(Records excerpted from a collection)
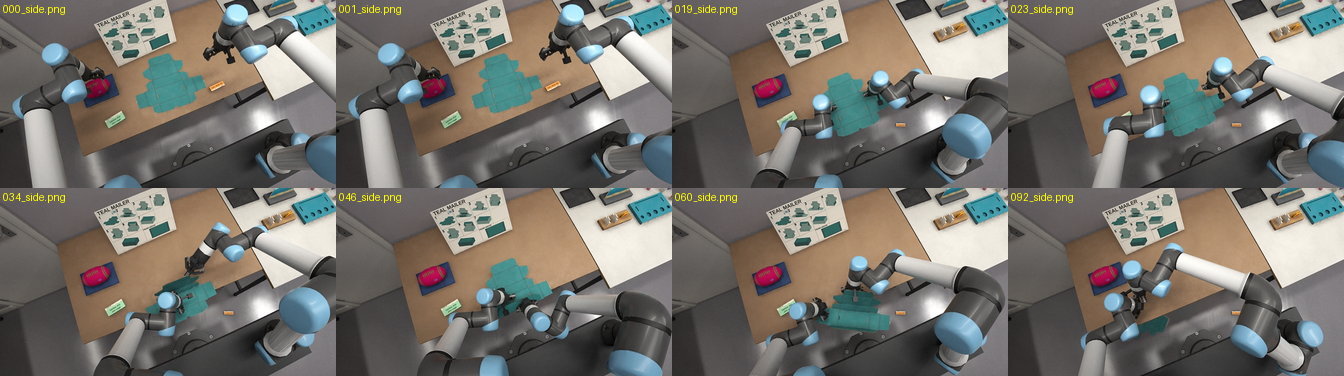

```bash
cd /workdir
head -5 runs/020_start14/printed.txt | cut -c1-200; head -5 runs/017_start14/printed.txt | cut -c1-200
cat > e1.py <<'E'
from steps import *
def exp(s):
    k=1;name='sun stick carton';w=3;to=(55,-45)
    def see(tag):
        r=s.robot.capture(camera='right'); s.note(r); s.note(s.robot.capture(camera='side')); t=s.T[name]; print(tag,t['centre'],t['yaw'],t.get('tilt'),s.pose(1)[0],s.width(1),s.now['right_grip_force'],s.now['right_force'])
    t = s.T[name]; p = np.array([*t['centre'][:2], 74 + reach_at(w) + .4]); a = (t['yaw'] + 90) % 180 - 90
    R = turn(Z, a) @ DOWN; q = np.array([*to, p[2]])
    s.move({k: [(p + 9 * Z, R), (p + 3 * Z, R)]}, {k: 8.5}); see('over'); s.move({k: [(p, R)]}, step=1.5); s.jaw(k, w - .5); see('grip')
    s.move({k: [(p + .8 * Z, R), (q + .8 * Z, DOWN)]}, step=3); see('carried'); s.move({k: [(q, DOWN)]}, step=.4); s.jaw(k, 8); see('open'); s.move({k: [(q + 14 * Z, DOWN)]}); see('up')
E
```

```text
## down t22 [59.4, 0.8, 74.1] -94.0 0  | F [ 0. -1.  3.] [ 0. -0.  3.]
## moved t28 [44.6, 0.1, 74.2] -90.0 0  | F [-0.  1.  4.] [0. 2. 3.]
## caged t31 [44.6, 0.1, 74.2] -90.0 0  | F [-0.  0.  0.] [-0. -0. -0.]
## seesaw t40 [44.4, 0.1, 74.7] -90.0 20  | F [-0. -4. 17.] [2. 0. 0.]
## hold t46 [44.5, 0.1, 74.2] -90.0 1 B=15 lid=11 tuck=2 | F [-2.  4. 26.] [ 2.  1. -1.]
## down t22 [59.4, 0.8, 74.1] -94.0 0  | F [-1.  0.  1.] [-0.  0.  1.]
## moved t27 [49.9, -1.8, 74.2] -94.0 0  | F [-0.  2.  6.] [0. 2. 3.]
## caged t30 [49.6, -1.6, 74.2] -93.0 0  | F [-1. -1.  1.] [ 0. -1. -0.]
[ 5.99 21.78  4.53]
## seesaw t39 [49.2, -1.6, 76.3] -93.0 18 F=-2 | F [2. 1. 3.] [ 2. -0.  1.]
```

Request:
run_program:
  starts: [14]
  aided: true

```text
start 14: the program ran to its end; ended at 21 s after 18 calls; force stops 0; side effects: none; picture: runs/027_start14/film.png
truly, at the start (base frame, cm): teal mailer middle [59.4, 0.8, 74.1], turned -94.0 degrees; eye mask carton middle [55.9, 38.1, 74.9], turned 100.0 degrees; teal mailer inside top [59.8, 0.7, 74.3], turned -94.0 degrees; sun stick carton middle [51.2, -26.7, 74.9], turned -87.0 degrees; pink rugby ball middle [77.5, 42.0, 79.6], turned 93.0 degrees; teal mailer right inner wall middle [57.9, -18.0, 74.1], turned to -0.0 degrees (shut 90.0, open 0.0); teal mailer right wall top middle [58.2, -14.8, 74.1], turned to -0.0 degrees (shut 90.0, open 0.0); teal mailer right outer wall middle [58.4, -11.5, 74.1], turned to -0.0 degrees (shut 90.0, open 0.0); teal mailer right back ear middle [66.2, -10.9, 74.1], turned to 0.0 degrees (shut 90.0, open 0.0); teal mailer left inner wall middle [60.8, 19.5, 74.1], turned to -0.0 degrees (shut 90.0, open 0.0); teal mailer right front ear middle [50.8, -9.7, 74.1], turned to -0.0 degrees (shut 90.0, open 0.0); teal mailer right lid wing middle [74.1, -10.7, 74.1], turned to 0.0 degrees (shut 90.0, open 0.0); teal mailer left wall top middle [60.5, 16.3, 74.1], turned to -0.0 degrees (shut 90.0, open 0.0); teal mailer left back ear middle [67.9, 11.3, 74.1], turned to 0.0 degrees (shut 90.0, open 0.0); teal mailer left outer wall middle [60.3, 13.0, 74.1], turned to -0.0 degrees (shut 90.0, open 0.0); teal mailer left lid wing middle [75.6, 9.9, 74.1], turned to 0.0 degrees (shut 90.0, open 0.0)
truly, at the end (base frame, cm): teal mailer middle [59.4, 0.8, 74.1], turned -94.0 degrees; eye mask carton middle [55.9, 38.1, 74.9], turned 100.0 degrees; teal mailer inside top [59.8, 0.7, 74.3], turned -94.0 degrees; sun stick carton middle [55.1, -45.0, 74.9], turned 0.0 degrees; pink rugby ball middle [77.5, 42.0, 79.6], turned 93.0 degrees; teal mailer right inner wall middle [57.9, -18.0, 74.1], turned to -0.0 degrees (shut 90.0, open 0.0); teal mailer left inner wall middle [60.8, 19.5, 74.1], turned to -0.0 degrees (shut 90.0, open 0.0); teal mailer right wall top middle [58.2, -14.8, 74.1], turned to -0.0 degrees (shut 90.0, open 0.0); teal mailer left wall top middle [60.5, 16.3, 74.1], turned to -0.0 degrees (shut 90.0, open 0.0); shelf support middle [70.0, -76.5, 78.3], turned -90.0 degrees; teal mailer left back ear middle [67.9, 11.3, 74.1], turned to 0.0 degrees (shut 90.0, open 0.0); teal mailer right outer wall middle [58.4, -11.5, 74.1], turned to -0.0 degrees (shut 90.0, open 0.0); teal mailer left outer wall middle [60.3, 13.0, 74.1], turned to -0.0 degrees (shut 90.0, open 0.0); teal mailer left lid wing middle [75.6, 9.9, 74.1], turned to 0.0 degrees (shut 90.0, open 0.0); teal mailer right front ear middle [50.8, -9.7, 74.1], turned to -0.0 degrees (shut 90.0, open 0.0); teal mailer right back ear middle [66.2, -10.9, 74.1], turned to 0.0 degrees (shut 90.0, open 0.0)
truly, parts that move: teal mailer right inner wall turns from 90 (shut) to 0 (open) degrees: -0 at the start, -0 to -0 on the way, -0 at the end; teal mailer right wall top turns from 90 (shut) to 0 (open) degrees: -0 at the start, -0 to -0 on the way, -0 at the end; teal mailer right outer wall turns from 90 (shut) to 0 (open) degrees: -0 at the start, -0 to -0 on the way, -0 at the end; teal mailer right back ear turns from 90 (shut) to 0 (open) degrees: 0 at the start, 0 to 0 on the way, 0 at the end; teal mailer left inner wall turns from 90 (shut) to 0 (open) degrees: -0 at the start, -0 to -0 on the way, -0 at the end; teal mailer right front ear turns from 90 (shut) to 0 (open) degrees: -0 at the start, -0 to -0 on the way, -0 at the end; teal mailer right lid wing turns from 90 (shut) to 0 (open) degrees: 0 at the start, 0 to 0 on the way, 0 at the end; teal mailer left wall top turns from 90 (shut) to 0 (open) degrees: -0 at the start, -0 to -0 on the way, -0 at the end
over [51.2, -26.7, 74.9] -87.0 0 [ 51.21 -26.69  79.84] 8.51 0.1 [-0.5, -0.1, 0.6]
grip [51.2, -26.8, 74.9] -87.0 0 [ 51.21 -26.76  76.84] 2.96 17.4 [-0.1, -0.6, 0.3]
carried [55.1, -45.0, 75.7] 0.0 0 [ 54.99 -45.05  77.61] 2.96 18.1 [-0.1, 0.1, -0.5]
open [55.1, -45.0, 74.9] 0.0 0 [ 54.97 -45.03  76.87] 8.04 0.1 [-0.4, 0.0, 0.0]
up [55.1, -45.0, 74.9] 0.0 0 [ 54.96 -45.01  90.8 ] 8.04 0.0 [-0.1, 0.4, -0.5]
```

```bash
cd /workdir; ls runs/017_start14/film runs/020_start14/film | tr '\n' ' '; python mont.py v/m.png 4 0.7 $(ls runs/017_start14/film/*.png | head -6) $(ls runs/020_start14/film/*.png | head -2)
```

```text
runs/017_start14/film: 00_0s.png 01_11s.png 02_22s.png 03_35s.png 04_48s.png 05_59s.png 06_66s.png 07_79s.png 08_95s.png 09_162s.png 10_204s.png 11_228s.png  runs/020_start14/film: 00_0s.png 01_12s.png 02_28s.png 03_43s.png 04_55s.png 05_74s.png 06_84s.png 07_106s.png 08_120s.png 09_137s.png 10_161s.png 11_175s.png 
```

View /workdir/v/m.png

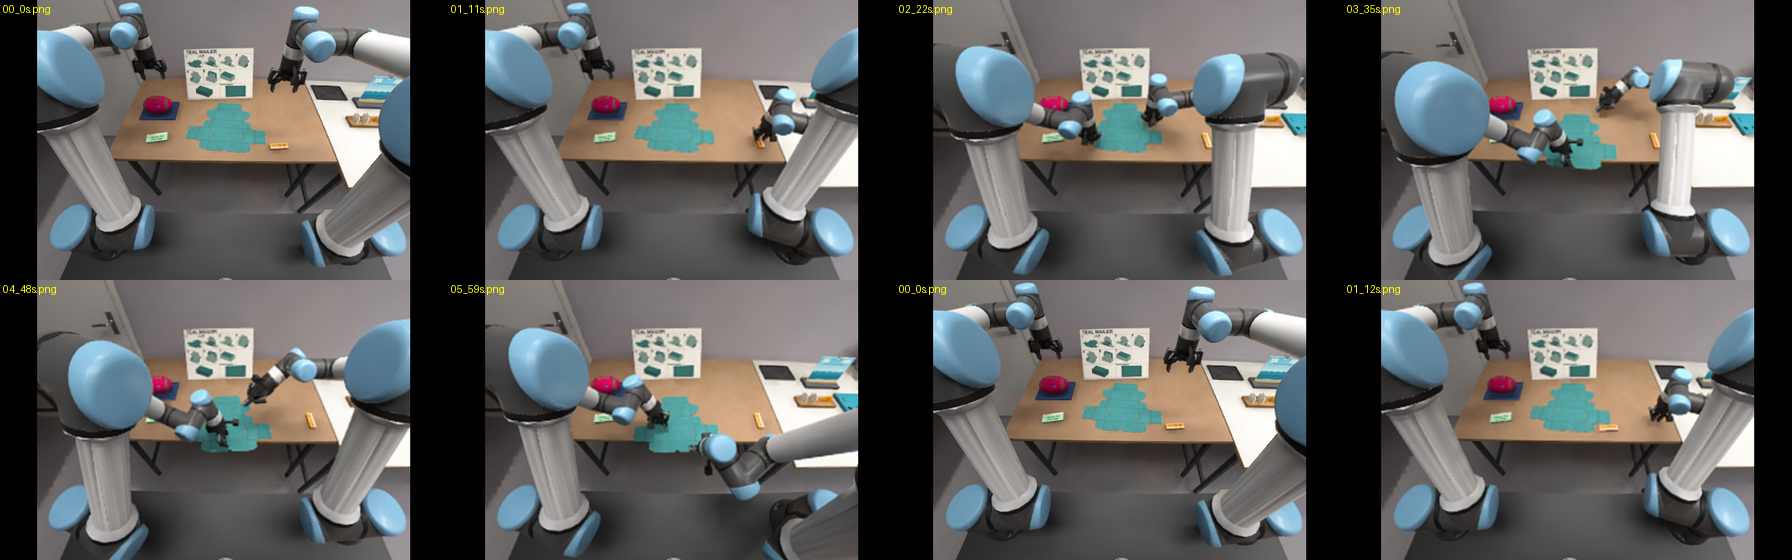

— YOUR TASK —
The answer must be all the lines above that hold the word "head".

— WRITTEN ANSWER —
head -5 runs/020_start14/printed.txt | cut -c1-200; head -5 runs/017_start14/printed.txt | cut -c1-200
cd /workdir; ls runs/017_start14/film runs/020_start14/film | tr '\n' ' '; python mont.py v/m.png 4 0.7 $(ls runs/017_start14/film/*.png | head -6) $(ls runs/020_start14/film/*.png | head -2)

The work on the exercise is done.